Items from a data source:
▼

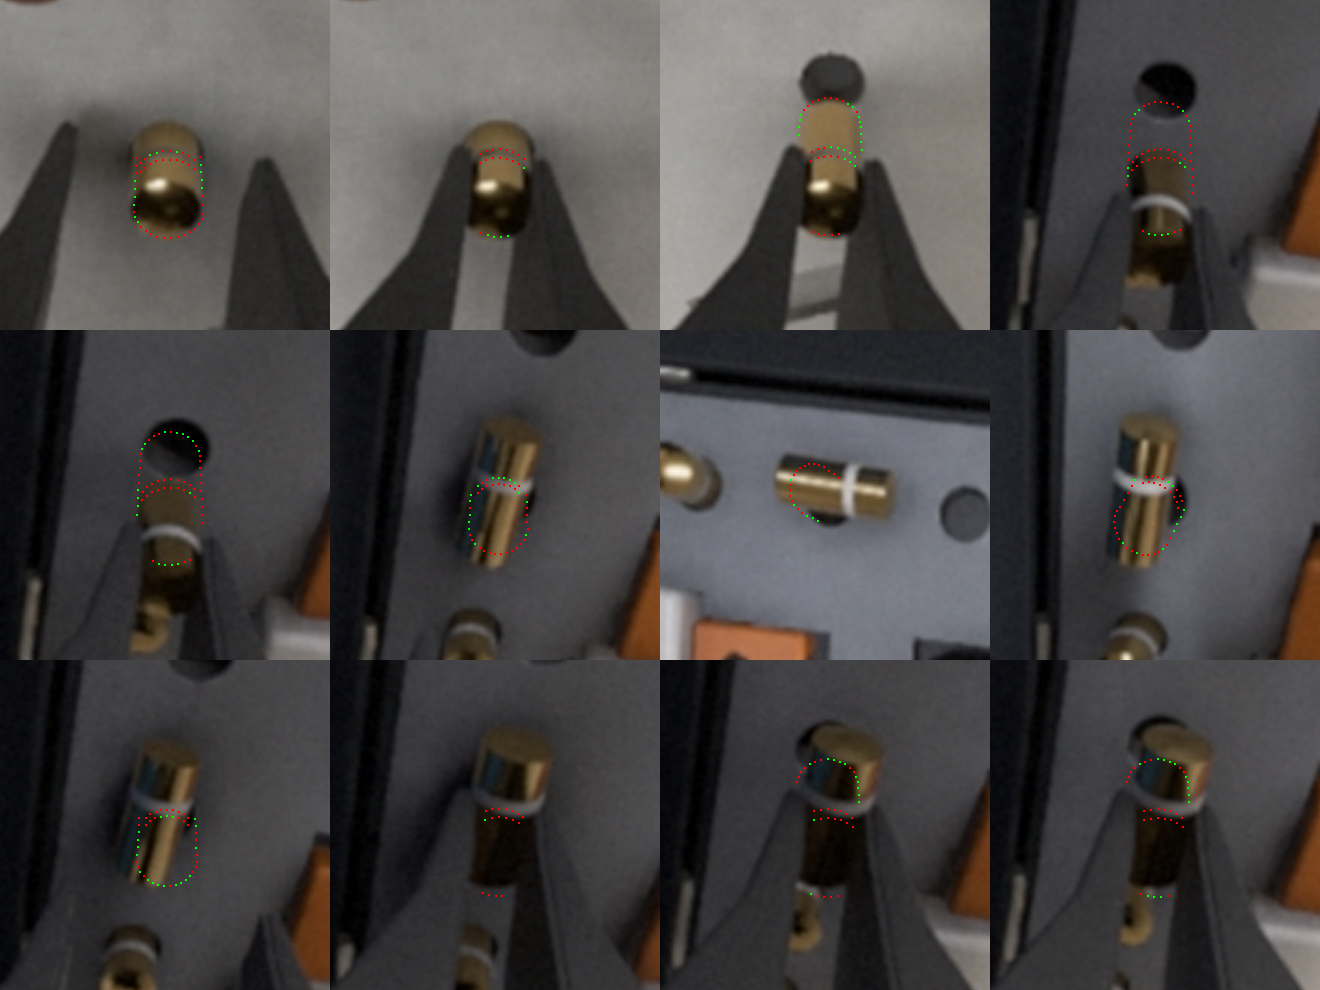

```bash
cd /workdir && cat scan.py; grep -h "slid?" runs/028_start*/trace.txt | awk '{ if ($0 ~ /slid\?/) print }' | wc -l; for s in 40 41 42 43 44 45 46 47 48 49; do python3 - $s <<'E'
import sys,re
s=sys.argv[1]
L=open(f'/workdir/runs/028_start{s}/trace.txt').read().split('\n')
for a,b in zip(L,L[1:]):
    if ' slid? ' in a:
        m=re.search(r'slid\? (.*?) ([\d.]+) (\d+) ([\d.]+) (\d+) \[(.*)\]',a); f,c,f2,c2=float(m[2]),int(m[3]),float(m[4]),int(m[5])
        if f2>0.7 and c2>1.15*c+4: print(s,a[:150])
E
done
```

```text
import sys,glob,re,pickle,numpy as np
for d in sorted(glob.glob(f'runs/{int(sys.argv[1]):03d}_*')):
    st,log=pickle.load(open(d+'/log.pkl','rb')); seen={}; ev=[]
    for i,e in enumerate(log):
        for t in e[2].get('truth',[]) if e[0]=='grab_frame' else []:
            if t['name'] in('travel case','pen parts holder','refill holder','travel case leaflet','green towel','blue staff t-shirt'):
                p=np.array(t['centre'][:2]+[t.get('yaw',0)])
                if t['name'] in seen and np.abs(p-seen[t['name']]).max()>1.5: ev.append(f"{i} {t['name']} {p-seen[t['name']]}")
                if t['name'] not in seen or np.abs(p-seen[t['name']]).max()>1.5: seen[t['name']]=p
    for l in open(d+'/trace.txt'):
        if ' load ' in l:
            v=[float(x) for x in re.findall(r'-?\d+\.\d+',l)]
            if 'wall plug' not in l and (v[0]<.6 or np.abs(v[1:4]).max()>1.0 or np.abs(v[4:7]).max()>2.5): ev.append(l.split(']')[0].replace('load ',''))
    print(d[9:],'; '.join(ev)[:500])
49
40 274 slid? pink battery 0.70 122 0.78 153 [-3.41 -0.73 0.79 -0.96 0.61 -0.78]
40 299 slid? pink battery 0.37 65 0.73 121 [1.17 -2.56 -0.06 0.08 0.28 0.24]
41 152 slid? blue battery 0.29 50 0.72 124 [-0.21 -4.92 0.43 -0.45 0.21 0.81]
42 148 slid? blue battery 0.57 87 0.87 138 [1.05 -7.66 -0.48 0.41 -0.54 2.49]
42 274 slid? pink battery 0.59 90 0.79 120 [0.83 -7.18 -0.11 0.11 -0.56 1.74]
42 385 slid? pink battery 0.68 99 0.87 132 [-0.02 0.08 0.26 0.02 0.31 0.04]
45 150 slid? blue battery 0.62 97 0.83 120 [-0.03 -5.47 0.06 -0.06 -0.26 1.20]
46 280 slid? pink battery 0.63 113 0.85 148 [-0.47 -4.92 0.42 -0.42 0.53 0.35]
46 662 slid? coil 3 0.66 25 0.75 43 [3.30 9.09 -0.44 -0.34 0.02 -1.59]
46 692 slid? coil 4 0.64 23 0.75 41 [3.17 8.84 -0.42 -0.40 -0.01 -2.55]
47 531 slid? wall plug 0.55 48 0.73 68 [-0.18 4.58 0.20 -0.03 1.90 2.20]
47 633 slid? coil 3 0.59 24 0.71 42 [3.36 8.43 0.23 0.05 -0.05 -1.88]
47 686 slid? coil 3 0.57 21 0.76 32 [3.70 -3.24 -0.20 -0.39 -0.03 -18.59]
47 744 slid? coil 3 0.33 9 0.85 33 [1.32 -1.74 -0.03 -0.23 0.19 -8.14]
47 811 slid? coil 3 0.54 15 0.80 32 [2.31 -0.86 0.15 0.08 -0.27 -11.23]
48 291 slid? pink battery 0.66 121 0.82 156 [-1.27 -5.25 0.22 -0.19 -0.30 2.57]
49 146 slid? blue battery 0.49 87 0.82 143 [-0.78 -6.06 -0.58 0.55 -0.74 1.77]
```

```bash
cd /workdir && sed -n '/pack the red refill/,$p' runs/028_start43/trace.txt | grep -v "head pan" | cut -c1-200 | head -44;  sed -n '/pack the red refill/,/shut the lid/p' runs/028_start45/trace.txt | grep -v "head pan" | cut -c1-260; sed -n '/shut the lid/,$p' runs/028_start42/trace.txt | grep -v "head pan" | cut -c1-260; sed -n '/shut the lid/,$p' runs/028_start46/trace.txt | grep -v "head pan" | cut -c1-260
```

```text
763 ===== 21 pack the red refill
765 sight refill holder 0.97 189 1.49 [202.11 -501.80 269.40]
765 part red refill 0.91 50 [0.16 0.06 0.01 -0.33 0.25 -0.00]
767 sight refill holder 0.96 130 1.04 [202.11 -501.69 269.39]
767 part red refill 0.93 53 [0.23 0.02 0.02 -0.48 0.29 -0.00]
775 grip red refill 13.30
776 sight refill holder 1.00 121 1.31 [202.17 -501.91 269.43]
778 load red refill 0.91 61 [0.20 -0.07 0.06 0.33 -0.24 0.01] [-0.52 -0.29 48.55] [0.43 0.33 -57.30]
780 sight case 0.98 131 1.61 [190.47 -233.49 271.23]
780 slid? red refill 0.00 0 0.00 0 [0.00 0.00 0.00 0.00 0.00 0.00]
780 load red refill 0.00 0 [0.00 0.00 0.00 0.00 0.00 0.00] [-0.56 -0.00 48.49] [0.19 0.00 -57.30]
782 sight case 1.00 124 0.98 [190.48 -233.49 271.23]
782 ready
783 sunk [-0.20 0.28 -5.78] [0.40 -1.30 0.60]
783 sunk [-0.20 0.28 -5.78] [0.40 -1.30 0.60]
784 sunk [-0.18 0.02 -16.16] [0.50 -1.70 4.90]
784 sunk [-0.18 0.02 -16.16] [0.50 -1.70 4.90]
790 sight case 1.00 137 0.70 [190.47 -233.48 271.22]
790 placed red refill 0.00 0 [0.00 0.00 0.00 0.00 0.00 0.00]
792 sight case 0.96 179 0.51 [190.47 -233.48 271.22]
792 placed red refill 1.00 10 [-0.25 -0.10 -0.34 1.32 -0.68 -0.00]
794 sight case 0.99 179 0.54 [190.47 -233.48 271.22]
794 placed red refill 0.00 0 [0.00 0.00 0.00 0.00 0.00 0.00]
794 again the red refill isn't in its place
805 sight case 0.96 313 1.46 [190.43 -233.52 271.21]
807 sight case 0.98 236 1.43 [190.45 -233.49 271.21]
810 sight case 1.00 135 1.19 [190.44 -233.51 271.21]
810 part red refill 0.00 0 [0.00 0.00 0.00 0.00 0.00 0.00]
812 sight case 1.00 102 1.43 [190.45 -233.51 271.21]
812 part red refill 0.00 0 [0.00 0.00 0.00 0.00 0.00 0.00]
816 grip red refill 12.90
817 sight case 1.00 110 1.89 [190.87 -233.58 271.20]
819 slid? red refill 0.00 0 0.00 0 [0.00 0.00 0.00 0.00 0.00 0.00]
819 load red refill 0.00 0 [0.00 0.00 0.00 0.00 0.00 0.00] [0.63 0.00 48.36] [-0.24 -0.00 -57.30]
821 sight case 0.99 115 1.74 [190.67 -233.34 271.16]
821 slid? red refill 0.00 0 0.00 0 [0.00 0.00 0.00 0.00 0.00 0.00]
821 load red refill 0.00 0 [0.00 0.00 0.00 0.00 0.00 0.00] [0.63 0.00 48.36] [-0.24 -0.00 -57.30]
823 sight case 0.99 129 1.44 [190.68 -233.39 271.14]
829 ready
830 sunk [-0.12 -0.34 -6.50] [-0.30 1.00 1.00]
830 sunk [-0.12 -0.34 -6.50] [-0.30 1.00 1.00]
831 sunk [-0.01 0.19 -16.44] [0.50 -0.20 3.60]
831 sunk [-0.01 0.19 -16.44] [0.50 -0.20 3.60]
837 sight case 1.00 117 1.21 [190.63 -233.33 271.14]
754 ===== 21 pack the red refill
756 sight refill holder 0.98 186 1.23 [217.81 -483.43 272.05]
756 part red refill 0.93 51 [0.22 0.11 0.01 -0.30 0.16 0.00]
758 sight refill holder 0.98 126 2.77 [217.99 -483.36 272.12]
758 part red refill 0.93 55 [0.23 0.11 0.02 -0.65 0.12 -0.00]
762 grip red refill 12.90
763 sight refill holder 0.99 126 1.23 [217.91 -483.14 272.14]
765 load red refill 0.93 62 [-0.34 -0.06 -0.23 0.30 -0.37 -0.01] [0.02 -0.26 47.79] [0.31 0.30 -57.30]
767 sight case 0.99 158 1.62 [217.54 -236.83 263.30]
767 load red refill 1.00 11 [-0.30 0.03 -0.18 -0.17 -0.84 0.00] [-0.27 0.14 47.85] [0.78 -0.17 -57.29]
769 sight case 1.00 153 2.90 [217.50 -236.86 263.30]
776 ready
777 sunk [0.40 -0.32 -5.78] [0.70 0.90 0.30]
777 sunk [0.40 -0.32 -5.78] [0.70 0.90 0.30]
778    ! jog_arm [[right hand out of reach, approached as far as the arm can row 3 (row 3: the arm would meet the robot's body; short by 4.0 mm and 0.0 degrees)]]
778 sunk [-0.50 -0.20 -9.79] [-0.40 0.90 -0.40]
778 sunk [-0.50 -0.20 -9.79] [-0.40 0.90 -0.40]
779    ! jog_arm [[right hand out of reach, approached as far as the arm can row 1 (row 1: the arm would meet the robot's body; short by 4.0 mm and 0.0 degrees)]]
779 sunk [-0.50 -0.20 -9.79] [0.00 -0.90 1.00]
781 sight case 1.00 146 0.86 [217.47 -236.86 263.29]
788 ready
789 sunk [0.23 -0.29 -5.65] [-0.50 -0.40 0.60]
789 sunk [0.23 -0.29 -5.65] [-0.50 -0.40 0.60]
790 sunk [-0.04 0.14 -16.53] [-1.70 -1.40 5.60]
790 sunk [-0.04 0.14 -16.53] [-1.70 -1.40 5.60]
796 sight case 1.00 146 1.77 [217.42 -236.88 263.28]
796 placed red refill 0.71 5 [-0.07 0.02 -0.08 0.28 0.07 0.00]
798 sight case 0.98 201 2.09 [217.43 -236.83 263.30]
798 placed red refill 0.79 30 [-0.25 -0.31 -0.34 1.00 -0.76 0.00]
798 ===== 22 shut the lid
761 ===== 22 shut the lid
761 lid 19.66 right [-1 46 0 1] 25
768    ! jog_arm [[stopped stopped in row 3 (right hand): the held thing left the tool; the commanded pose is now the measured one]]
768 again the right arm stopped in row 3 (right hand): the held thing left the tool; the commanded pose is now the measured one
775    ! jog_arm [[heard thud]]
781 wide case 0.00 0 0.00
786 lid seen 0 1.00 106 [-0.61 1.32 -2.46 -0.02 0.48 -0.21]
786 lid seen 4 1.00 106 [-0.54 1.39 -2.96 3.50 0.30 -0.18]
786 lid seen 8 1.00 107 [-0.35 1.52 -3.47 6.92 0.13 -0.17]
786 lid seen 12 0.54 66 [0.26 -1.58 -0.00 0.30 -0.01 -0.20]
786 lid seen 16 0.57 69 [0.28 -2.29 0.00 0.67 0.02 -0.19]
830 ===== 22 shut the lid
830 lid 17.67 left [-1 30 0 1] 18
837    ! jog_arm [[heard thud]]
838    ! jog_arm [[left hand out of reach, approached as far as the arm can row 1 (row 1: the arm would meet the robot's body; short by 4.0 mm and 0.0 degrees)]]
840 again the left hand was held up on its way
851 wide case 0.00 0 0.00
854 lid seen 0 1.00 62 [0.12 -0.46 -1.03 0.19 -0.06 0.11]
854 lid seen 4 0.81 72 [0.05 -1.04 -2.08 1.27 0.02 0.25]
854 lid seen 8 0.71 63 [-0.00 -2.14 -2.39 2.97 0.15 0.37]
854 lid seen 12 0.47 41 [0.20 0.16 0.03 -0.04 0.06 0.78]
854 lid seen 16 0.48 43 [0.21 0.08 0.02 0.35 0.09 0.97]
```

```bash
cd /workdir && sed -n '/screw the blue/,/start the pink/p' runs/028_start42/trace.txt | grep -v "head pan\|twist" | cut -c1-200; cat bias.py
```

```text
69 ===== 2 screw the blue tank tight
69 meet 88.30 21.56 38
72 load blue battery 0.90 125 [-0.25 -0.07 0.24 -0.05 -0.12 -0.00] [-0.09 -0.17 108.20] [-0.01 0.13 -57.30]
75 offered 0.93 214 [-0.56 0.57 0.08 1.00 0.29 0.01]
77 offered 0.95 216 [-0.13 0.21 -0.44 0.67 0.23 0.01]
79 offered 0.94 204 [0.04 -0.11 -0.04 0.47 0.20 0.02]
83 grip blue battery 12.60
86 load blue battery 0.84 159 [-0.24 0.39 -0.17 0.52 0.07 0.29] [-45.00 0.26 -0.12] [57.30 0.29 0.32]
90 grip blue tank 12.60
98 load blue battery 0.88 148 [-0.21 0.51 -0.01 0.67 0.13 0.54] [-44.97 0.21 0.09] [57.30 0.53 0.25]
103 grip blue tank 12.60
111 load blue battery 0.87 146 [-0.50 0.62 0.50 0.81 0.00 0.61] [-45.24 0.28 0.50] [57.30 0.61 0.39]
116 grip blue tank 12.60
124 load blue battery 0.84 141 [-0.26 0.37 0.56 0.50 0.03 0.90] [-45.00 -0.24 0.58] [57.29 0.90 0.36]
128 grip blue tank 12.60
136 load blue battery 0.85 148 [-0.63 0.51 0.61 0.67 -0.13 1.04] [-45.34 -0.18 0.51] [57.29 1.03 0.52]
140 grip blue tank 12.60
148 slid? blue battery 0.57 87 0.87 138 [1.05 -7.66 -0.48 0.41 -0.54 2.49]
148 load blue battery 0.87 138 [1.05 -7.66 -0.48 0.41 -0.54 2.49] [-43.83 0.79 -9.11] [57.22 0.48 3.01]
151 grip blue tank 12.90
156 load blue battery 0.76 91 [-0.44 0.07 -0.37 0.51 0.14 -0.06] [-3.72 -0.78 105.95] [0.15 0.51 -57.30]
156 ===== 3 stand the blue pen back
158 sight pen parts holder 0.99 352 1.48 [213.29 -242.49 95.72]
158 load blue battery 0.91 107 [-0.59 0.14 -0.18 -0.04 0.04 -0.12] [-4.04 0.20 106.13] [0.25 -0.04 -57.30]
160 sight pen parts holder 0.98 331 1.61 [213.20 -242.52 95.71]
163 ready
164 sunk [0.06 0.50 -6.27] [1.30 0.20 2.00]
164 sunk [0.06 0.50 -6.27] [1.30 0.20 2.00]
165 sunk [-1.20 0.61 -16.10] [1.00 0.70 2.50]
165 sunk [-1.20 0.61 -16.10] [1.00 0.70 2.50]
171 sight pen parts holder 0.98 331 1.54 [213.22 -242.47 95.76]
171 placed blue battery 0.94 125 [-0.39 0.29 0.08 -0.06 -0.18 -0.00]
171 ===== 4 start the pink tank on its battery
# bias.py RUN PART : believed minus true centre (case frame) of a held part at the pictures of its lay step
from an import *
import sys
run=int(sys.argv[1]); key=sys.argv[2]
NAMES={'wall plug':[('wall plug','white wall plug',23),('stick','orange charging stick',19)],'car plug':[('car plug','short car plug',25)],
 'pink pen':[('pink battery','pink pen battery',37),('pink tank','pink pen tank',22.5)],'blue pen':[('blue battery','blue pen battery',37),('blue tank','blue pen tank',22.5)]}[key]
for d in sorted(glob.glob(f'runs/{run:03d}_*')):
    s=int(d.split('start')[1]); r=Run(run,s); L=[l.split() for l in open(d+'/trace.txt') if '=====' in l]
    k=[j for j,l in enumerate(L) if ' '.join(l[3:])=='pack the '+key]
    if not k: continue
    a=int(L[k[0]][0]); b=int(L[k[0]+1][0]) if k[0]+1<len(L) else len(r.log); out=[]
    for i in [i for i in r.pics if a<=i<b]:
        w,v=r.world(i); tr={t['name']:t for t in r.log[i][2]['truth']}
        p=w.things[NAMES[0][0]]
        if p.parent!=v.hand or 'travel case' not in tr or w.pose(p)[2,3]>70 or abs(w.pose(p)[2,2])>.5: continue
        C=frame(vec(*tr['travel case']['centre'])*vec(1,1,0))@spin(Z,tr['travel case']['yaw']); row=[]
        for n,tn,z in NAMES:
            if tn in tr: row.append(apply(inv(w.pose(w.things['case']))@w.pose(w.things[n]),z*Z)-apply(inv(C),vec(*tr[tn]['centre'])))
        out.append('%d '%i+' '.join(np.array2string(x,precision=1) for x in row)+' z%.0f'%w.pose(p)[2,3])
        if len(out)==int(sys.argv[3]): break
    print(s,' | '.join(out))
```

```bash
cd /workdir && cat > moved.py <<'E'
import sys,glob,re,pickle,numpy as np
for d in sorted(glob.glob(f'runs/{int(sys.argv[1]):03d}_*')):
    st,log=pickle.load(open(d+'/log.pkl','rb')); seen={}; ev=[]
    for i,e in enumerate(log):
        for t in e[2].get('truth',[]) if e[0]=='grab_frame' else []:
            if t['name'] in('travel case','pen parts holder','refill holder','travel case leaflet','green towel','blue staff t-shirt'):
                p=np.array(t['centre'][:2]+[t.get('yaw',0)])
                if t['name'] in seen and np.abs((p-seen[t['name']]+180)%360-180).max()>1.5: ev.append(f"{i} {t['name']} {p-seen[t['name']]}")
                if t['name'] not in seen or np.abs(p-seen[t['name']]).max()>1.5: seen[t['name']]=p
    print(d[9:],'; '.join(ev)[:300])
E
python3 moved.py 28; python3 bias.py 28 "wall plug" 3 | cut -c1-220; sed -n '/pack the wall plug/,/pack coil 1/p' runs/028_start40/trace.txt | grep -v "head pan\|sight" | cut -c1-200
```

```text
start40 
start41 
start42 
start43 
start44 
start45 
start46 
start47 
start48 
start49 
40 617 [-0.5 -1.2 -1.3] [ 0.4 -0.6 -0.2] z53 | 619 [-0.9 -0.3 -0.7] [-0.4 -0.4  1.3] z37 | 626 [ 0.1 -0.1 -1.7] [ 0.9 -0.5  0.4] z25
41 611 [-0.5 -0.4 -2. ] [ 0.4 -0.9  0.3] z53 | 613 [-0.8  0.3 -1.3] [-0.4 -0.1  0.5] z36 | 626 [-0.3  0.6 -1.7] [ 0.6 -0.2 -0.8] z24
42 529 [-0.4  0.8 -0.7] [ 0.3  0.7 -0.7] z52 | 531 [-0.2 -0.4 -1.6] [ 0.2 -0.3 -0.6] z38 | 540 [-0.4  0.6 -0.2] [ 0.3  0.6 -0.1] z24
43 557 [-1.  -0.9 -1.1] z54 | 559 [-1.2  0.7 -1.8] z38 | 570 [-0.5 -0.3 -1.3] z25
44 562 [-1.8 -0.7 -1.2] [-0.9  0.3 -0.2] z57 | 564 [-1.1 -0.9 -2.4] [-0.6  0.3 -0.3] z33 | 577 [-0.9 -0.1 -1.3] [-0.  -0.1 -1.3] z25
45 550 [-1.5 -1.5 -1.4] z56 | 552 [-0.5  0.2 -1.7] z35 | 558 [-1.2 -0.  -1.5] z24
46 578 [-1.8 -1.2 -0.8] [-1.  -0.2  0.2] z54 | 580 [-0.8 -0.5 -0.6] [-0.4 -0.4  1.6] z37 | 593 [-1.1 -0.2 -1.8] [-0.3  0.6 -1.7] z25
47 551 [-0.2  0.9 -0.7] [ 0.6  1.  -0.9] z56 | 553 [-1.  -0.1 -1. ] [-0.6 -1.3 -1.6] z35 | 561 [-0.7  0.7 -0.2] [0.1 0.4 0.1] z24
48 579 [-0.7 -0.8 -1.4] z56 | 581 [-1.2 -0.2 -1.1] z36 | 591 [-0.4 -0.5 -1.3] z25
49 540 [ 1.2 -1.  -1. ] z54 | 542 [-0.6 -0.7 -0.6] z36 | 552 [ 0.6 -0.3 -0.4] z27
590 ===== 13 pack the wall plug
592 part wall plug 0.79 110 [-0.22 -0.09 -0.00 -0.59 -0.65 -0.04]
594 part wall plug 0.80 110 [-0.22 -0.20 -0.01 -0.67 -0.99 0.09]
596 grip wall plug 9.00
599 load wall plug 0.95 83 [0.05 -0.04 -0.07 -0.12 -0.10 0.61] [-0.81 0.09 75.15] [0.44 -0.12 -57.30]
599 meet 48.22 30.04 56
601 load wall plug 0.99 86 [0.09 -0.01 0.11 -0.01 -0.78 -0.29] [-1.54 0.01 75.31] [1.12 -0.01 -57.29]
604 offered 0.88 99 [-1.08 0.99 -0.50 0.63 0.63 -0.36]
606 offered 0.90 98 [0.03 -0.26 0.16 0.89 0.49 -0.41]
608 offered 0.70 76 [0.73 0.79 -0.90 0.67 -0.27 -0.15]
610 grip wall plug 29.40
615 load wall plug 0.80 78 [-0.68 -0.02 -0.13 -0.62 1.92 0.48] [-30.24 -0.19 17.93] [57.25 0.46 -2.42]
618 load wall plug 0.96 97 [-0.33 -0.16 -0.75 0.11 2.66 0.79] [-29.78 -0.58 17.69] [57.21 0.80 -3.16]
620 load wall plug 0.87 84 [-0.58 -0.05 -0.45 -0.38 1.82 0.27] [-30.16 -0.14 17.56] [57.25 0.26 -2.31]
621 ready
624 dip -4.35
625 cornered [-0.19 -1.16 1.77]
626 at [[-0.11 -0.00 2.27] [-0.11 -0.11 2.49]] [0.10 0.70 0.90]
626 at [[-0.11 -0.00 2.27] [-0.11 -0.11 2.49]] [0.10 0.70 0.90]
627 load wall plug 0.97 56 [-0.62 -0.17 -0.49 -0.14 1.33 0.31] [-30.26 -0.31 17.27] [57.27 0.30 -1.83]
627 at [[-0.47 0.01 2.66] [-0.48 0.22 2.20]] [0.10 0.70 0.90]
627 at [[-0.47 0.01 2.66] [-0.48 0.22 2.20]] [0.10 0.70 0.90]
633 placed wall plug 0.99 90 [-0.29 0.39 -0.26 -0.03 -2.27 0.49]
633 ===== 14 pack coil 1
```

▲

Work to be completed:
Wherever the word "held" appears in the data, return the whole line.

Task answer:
768    ! jog_arm [[stopped stopped in row 3 (right hand): the held thing left the tool; the commanded pose is now the measured one]]
768 again the right arm stopped in row 3 (right hand): the held thing left the tool; the commanded pose is now the measured one
840 again the left hand was held up on its way
# bias.py RUN PART : believed minus true centre (case frame) of a held part at the pictures of its lay step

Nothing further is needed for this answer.